From his lack of clothing, it was clear that Wilson had been fully accepted by “the savages”, not so much because he was naked, but because the lack of clothing revealed that he bore the scars on his shoulders and chest which identified him as an initiated man (and not as a victim of a bunyip!). Wilson said he had travelled out a hundred miles in all directions, seeing animals unknown in the settlement including “… a bird of the pheasant species”, probably meaning either a lyrebird or a brush turkey.

When the convicts of the First Fleet came ashore, they had little idea of where they were in the world, and for a short while, those prisoners who ran away thought China was within walking distance. Just a few hills in this direction or that, and they would be in another country, they told each other. Ten years later, many of the convicts were more sophisticated. China was off the list, but they now believed in a mythical settlement of white people, three or four hundred miles (around 600 km) southwest of Sydney.

Where the would-be escapees would have had to go.

There were even written travel instructions circulating, complete with a compass rose to make them appear absolutely genuine. Above, I have plotted this, and the specified route would take escapers through the rugged Snowy Mountains and into eastern Victoria, somewhere between Albury, Shepparton, Sale and Mallacoota. Nobody knew the country, but there were “maps” being passed around.

Governor John Hunter was a decent sort of person. As an educated man, he knew there could be no mysterious white civilisation out in the wilderness. He worried that gullible convicts would die in agony or end up returning to an almost equally agonising punishment after pointless travels. He wrote to a magistrate at Parramatta, instructing him to go to Toongabbie, where most of the believers were working. As it would be impossible to reason the convicts out of their beliefs, the magistrate was to tell them that four picked men would be allowed to start out and satisfy themselves of the impossibility of escape in that direction.

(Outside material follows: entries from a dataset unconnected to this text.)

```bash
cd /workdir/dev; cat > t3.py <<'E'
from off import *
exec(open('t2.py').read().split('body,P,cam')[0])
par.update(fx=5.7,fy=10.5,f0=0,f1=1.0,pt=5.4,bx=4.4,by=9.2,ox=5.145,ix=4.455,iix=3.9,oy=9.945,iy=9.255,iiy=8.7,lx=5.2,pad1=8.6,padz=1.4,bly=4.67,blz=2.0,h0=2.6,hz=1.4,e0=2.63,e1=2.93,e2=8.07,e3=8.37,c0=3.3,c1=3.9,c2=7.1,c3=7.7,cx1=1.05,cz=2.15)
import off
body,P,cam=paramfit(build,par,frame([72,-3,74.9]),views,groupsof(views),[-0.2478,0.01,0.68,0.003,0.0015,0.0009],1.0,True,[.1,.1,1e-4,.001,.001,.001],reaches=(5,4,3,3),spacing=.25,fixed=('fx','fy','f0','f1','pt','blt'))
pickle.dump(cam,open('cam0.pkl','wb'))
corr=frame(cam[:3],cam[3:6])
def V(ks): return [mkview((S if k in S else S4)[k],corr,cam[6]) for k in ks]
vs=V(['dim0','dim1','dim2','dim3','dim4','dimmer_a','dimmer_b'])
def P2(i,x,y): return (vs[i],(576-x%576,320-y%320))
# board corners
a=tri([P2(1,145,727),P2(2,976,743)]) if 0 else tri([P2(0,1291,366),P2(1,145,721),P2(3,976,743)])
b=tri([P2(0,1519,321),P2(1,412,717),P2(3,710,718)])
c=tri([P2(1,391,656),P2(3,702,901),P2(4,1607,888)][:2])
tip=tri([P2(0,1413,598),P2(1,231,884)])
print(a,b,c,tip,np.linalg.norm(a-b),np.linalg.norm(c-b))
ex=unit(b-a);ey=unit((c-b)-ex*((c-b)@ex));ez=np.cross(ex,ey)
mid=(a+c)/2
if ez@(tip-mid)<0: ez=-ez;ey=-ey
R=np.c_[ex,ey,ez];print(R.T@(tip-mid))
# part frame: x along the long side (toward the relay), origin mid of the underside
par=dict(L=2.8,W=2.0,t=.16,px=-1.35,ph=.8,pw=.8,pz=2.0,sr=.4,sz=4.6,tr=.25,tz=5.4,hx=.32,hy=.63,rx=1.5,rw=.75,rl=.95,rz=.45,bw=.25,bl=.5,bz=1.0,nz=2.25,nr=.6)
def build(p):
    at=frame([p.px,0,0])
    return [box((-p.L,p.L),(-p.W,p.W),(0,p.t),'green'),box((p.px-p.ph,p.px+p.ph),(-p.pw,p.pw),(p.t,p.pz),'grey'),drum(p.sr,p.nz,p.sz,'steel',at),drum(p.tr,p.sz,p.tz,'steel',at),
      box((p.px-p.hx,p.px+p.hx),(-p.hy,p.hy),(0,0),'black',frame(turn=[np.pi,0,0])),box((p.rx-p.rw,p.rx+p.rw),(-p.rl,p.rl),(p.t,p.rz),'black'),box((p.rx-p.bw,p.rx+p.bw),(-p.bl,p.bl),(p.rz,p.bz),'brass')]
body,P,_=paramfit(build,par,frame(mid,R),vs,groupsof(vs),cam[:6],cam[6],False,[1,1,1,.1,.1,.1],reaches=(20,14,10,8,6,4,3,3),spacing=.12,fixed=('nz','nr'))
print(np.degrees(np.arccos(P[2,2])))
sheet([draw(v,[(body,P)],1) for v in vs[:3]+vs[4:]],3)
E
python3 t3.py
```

More importantly, three experienced men would be sent with them as guides, to make certain that they returned safely. On the allotted day, a large mob turned up, all agitating to be allowed to go, but in the end, they selected four of their number. The convicts, though, had come up with a cunning plan to hijack the expedition, with a larger body absconding, meeting the party at a pre-arranged spot, murdering the guides and then proceeding to the safety of the fabled white colony.

Luckily for the plotters, this foolish scheme was discovered and four soldiers were added to the group, foiling their plan. One of the guides was Wilson, who was a bushranger in the original sense of the word, not a thief, but one who ranged freely through the bush. (The modern ‘thief’ sense emerged in about 1805.)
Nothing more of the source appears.